Algorithmic forecasting in a digital world

Improving the forecasting process with predictive analytics

CFOs are in a prime position to challenge the way the enterprise looks at and consumes data. In the area of forecasting, they can champion an innovative, data-driven approach that will help people predict the financial future of their business. By modeling the potential impact of important decisions, they can help generate smarter insights and stronger business outcomes.

Forecasting processes that involve people working symbiotically with data-fueled, predictive algorithms

Human fascination with the future is part of our evolutionary heritage. Those who can foresee and navigate risks have always been more likely to survive than those who can’t. That’s just as true in business, where the ability to predict what’s ahead continues to separate performance leaders from everyone else. That’s what forecasting is all about, yet it’s surprisingly difficult (and often expensive) to do.

Traditionally, forecasting has been a mostly manual process with people gathering, compiling, and manipulating data, often within spreadsheets. There’s another way. Organizations are shifting to forecasting processes that involve people working symbiotically with data-fueled, predictive algorithms. It’s all made possible by new technologies—advanced analytics platforms, in-memory computing, and AI tools, including machine learning.

Keep reading below to learn more and download the sixth report in our Crunch time series, Forecasting in a digital world, for the full story.

So what exactly is algorithmic forecasting

The basics

Algorithmic forecasting uses statistical models to describe what’s likely to happen in the future.

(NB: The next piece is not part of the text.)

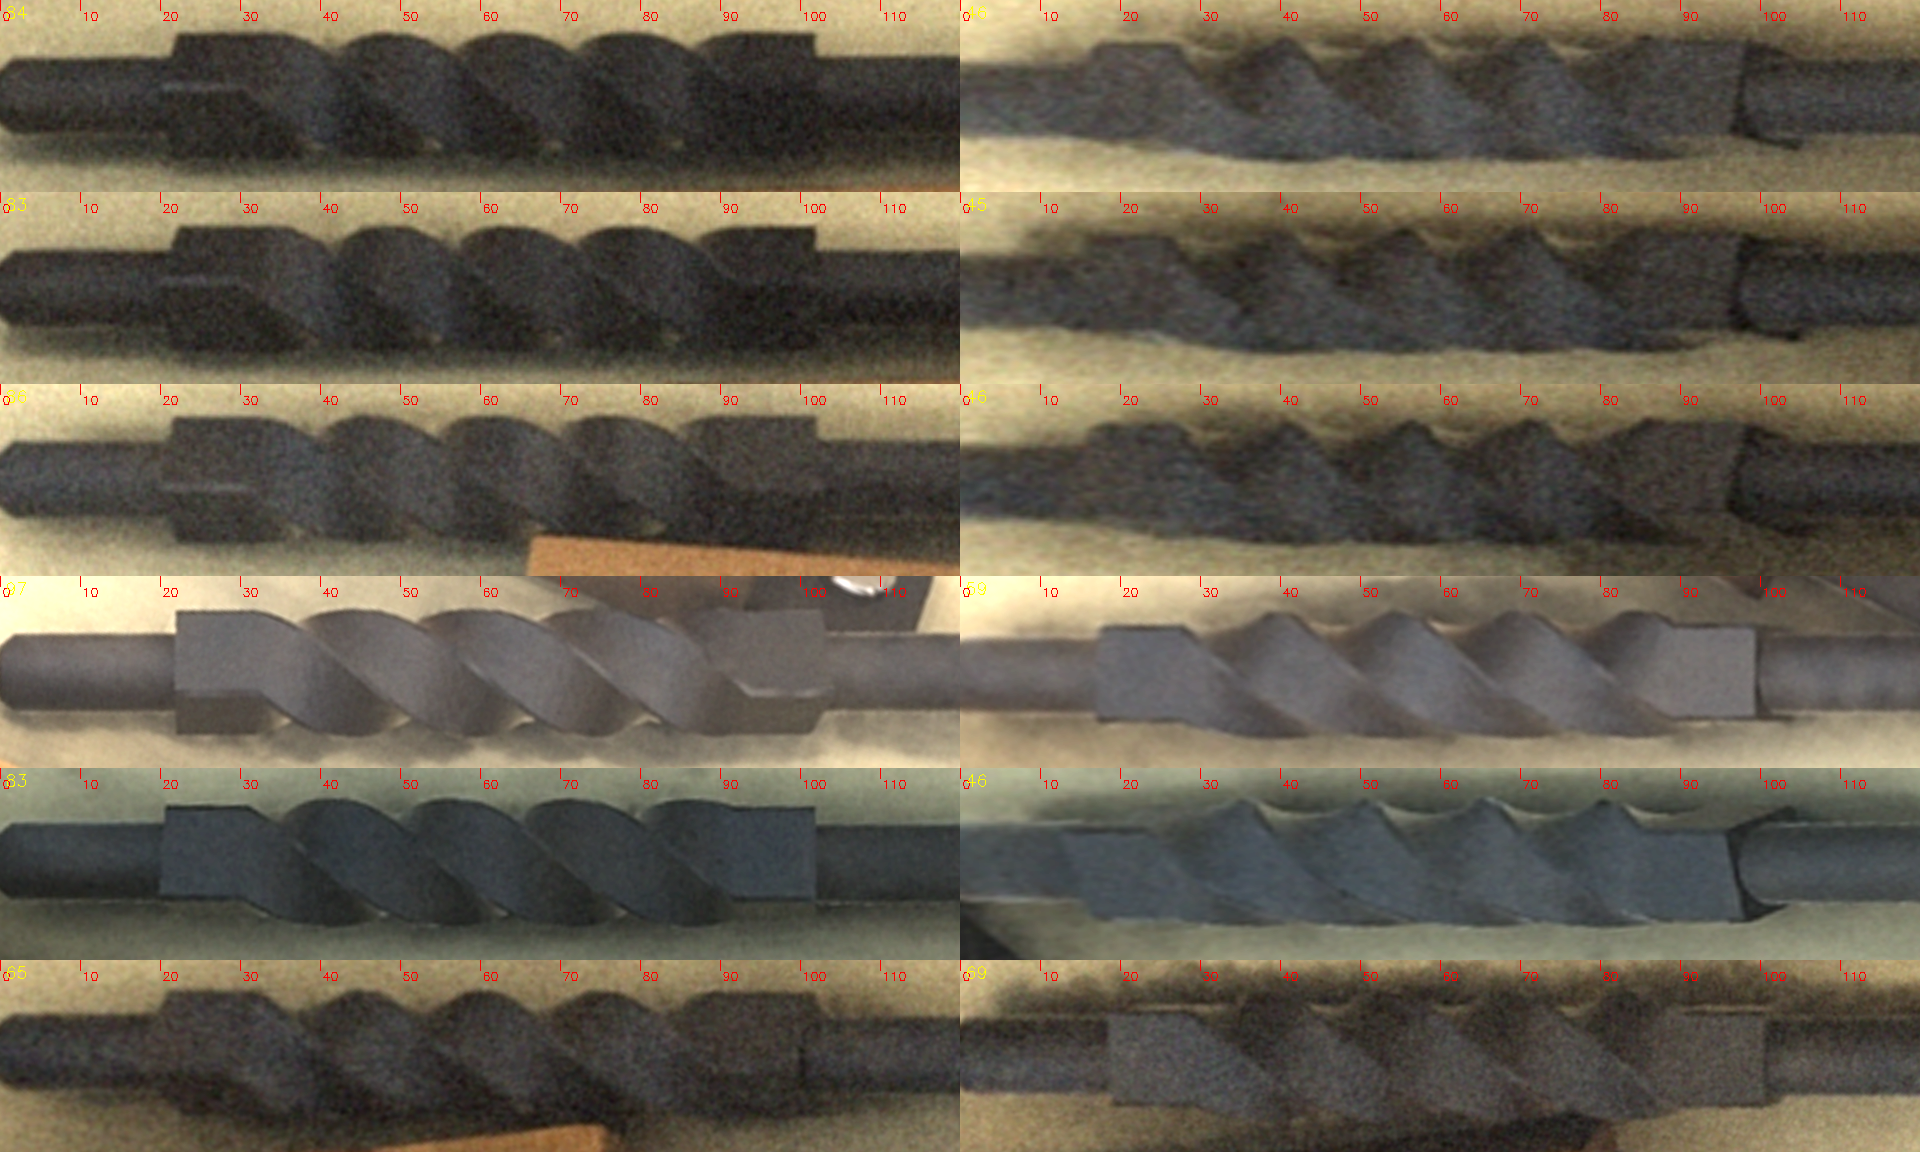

It’s a process that relies on warehouses of historical company and market data, statistical algorithms chosen by experienced data scientists, and modern computing capabilities that make collecting, storing, and analyzing data fast and affordable.

Beyond the basics

Forecasting models offer more value when they can account for biases, handle events and anomalies in the data, and course-correct on their own. That’s where machine learning comes into play. Over time, forecasting accuracy improves as algorithms “learn” from previous cycles.

Models are also more valuable when they’re grounded in richer, more granular data. In some cases, that might involve using natural language processing, which can read millions of documents—including articles, social posts, correspondence, and other text—and feed them directly into the algorithms. People can’t do that, not at the speed and scale required.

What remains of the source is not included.